In his introduction to the recently published The Conspiracy Theory Handbook, psychologist Professor Stephan Lewandowsky points out that actual conspiracies do exist. Like how the tobacco industry deceived the public about the harmful health effects of smoking. Perhaps it’s crazier to think that brands and advertising execs should be trusted than it is to think that the world is run by lizards.

So, what to do?

Above: The surprise result, to many at least, of the Brexit referendum should have taught the industry about being complacent.


Public interest groups have piled pressure on the likes of Facebook and Google to quash the 5G fake news, and the platforms have delivered. Go to Van Kerckhoven’s original video now, and you’ll see a black takedown notice. I commend the effort, but if we’re trying to stop people from drawing comparisons between coronavirus content and the Chinese government, I’m not sure that censorship is the way forward.

We don’t change people’s minds by being snide. And we won’t be able to fix much if we refuse to understand where people are coming from.

A good start would be to listen to the thoughts and fears of real people with a bit more empathy. As an industry, we talk a good game about the societal problems we can fix and the minds we can change. We don’t change people’s minds by being snide. And we won’t be able to fix much if we refuse to understand where people are coming from. 5G fears might blow over the way worries about 3G brain-frying potential did, but what about the next challenge? The climate crisis is looking at us, panicked.

Undoing self-righteousness is hard, but it’s the work we need to do.
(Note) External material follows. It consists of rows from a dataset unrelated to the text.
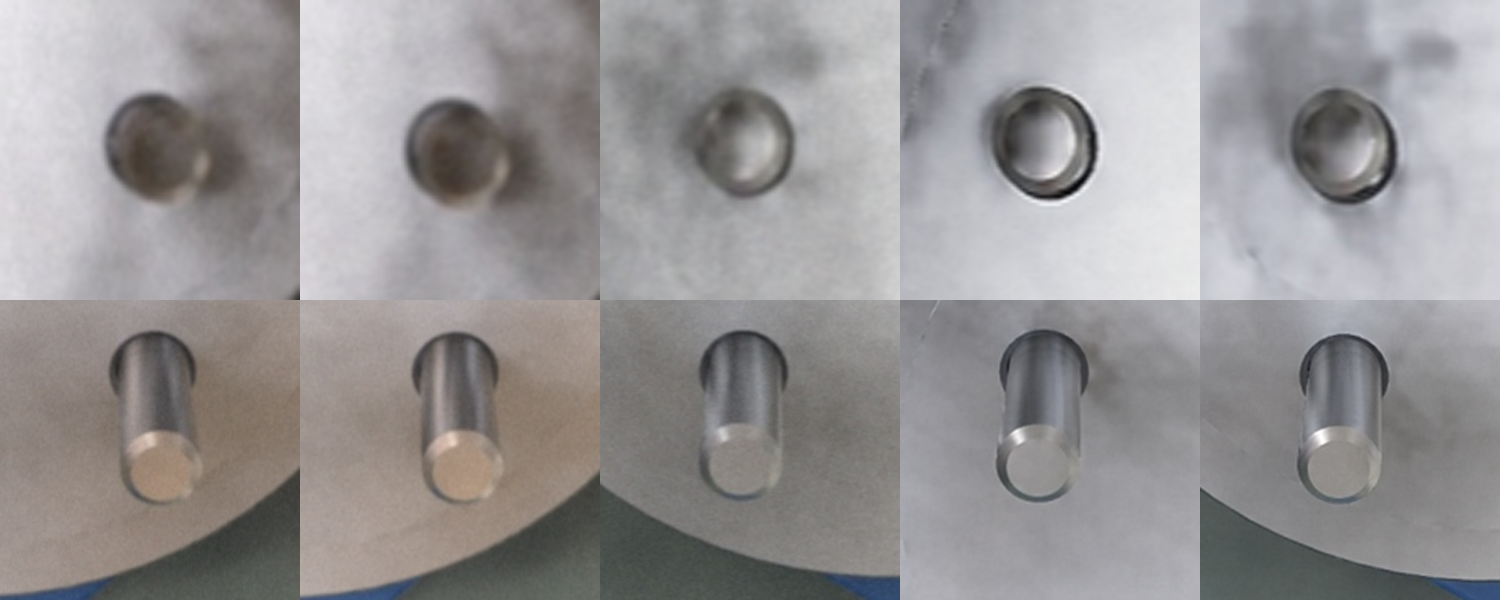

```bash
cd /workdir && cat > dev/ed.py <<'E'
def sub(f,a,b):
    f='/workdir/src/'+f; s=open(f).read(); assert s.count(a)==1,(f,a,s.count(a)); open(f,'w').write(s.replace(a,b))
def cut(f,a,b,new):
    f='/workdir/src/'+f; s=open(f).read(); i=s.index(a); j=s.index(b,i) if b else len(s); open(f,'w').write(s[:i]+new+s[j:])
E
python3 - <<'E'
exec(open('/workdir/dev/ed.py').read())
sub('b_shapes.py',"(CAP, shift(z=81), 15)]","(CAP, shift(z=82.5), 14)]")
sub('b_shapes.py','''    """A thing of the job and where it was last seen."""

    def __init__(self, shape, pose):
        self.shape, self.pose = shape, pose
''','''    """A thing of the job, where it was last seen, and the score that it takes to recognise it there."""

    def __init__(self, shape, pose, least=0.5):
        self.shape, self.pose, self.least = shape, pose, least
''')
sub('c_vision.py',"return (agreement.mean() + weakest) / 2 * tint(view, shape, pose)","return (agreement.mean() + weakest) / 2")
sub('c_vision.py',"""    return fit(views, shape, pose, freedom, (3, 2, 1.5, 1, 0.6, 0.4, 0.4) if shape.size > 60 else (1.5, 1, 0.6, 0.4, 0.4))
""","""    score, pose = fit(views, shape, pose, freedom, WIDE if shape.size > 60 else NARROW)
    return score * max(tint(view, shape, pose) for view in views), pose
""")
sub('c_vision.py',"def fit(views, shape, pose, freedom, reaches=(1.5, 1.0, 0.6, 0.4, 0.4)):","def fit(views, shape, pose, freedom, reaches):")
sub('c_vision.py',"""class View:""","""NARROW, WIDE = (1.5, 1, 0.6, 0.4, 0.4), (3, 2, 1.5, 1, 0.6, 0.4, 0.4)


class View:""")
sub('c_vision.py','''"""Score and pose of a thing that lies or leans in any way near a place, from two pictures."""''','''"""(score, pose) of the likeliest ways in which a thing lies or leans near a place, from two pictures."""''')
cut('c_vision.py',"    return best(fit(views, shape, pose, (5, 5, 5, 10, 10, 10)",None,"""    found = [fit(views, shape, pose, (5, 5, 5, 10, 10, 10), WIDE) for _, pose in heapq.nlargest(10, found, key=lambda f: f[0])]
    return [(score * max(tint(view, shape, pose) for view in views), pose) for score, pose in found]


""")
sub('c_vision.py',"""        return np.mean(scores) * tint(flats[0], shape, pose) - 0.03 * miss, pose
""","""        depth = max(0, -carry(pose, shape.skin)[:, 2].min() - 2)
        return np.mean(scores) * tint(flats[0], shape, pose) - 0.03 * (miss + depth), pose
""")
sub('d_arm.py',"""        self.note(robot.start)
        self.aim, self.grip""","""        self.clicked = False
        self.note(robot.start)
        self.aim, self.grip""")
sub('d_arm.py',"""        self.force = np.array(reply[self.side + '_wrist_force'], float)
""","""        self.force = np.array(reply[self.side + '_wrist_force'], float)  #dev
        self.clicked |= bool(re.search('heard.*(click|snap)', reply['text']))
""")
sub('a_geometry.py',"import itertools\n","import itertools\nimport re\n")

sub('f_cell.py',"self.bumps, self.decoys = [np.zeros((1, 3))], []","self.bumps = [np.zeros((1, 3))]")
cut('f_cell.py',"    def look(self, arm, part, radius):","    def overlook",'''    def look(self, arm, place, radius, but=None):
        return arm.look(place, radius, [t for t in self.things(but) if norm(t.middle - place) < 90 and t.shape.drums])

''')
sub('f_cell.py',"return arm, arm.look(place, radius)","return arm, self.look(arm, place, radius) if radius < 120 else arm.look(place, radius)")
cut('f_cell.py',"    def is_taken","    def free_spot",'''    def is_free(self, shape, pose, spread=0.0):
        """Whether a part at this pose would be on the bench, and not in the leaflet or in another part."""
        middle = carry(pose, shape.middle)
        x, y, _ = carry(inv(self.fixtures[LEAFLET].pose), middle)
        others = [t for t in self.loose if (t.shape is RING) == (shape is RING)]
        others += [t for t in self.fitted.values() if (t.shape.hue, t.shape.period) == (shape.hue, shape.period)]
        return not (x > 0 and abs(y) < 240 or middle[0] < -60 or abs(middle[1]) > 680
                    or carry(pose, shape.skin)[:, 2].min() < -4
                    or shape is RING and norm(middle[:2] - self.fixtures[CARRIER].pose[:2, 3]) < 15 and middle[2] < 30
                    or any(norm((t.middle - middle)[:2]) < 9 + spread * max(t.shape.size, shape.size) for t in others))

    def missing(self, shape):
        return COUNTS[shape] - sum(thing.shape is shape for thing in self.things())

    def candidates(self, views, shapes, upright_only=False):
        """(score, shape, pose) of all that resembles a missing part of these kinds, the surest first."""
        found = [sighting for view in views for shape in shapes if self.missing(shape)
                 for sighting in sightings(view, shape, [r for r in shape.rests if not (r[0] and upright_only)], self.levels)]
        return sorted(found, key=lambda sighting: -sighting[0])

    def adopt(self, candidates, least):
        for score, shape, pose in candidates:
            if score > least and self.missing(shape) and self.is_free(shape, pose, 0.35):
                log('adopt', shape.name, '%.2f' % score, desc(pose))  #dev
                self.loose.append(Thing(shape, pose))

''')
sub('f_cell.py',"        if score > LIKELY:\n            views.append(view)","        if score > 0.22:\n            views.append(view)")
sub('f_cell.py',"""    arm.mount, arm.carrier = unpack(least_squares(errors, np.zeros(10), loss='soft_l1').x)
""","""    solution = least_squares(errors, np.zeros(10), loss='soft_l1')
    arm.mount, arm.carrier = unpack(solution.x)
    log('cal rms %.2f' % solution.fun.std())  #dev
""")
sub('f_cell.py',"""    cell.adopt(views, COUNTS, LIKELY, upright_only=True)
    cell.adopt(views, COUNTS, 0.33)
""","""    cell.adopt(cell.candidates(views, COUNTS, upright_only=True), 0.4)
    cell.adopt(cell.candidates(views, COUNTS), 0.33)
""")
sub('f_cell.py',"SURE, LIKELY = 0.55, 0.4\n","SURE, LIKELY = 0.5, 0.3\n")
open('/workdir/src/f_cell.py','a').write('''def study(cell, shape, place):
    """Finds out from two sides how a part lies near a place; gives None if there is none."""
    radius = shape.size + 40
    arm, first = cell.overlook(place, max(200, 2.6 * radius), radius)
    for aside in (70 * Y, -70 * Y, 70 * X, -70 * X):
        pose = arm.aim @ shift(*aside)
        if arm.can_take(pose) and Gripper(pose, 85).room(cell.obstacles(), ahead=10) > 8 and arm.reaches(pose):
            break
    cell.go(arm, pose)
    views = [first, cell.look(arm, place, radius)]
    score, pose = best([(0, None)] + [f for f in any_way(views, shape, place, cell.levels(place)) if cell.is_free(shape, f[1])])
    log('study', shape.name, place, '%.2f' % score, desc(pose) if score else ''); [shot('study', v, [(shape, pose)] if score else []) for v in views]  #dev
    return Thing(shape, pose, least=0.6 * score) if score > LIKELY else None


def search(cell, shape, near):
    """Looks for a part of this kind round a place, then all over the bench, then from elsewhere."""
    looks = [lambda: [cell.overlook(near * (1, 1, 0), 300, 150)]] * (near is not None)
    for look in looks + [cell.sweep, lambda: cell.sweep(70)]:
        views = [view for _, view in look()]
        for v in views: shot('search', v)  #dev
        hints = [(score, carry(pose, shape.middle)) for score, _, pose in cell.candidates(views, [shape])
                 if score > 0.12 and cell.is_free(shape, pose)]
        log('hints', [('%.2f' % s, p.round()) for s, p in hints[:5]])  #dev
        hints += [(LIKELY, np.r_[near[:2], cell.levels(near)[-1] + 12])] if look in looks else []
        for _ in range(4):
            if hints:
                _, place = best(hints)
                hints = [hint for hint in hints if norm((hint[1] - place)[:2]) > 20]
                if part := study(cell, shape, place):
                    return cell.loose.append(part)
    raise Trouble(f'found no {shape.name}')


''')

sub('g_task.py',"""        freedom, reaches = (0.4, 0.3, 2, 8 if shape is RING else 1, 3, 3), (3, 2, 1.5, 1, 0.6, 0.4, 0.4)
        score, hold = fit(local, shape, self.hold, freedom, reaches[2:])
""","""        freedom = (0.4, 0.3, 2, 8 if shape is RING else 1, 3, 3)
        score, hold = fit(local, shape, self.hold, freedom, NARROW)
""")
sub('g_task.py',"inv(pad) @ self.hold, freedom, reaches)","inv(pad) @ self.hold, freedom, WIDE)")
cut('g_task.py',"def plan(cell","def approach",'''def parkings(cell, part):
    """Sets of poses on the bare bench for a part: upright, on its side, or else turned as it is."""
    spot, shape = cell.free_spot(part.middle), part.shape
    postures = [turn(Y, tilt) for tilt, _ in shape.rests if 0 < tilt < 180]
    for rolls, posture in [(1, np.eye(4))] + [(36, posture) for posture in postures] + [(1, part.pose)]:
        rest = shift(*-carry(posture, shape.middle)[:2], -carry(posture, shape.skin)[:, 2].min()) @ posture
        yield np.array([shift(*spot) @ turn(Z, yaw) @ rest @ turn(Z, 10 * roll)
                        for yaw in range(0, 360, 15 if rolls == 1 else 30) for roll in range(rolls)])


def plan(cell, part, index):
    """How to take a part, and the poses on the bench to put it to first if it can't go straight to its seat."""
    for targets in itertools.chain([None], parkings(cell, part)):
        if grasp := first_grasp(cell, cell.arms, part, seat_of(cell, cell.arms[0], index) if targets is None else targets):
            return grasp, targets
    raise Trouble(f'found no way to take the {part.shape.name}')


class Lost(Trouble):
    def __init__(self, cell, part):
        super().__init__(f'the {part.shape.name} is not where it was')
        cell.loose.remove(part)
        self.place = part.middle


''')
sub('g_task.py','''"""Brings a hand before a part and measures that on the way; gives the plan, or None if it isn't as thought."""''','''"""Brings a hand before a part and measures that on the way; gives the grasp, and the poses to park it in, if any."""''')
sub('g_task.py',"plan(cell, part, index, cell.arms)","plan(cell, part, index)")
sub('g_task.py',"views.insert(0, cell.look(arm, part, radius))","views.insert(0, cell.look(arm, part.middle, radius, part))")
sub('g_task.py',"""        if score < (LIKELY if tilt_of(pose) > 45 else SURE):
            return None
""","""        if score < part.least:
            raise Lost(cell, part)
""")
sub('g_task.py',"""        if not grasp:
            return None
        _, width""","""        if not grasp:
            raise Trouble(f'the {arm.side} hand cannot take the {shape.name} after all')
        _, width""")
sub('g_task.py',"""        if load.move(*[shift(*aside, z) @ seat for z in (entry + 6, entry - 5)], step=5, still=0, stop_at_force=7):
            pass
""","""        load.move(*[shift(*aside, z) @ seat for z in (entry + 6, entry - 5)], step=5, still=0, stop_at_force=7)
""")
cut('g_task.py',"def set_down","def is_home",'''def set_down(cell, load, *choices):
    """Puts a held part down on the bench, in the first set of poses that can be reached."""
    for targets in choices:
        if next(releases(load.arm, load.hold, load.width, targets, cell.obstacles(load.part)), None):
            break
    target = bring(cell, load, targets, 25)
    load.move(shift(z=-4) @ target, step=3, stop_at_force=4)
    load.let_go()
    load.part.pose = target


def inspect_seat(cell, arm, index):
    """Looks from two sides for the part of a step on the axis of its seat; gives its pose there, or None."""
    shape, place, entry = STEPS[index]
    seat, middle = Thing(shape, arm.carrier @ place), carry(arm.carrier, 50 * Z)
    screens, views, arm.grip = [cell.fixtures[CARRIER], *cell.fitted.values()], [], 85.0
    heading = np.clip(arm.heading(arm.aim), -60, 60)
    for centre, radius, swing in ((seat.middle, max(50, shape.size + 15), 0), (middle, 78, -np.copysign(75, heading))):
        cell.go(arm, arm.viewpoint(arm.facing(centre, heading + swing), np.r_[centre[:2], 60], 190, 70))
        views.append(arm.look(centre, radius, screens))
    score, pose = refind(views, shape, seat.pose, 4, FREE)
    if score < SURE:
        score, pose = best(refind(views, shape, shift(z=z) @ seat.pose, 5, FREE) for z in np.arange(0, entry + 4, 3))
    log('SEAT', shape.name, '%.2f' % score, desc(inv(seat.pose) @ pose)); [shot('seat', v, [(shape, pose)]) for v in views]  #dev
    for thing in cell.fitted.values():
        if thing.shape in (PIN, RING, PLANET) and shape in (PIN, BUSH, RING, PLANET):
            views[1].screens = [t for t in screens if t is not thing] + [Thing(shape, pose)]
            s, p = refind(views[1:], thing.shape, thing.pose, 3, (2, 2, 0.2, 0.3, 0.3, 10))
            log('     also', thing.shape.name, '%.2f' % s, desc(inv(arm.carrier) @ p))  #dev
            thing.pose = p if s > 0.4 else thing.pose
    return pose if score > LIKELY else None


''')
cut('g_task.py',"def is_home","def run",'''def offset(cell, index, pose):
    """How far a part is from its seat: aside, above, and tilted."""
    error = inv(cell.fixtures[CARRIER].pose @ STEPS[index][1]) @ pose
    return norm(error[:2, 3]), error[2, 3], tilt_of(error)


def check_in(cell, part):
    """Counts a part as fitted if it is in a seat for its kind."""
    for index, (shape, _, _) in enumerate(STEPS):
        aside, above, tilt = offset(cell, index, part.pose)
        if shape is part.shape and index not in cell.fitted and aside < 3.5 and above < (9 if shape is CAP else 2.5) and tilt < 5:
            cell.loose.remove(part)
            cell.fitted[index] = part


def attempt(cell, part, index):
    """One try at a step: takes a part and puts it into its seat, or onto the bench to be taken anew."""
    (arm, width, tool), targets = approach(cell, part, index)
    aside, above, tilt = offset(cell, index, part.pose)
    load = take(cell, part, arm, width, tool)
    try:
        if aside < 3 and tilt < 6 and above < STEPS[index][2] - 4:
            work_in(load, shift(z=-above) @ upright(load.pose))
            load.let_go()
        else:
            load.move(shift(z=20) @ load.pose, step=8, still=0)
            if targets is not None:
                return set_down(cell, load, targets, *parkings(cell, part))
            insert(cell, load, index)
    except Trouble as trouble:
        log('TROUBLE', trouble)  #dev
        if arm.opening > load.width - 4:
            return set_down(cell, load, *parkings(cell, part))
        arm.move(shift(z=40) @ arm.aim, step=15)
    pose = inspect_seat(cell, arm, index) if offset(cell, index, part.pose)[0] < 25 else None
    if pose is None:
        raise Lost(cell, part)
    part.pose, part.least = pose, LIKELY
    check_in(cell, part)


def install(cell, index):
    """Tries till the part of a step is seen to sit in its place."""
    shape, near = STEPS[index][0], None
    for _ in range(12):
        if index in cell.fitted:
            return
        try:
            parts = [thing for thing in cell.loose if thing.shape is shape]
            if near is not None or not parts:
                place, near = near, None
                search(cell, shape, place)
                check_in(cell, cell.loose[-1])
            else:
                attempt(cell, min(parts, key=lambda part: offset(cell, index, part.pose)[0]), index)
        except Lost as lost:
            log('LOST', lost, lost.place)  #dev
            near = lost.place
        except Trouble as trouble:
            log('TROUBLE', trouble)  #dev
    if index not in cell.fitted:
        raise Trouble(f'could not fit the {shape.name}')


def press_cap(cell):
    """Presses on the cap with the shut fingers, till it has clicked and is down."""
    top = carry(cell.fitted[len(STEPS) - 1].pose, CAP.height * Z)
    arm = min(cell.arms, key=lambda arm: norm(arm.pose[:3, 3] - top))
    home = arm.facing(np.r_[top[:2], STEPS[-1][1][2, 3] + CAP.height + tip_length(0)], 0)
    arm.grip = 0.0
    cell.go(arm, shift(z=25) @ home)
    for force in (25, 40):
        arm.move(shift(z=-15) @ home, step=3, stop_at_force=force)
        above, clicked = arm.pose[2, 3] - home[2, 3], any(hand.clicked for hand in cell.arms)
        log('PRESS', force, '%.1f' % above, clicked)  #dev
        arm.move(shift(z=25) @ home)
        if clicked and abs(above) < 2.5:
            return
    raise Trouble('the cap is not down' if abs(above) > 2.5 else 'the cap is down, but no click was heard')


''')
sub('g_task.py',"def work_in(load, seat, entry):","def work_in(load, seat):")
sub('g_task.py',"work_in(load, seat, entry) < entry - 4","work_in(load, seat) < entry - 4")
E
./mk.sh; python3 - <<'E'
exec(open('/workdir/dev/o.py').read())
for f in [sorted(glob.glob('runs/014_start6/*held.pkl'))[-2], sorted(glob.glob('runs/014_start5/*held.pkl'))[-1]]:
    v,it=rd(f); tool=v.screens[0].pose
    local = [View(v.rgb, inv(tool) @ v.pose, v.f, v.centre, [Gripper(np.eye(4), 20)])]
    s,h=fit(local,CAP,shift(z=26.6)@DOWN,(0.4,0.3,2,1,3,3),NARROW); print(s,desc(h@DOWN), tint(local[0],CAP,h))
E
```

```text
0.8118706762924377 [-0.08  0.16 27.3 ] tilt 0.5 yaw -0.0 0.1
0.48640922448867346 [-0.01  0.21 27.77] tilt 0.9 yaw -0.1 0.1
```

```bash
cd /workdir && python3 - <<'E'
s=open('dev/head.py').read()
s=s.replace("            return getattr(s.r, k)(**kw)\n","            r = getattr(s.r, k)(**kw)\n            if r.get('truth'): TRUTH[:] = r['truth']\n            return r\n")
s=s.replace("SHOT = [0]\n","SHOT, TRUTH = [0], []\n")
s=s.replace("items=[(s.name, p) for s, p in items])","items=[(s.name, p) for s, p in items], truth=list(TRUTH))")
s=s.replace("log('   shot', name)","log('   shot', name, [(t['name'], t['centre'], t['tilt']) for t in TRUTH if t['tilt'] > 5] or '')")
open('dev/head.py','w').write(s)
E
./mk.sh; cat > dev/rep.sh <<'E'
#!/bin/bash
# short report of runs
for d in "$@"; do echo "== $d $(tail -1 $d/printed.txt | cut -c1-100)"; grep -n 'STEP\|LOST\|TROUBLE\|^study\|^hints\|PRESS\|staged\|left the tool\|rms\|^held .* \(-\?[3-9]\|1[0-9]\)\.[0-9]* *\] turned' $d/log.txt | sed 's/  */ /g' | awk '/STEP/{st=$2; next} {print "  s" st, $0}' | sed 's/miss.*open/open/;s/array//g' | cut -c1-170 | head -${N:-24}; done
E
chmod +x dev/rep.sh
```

I’m not the first person to call for more empathy (Reach Solutions’ Empathy Delusion did a brilliant job of reminding us of how far off we are), and it’s not something that comes easy. Undoing self-righteousness is hard, but it’s the work we need to do if we want people to buy our products or adopt our big ideas. People deserve our attention and respect, no matter how inconvenient their beliefs.

Solving big problems relies on us opening our minds and hearts to people who are different to us. If that fails, then I guess we could just build a massive lasagne.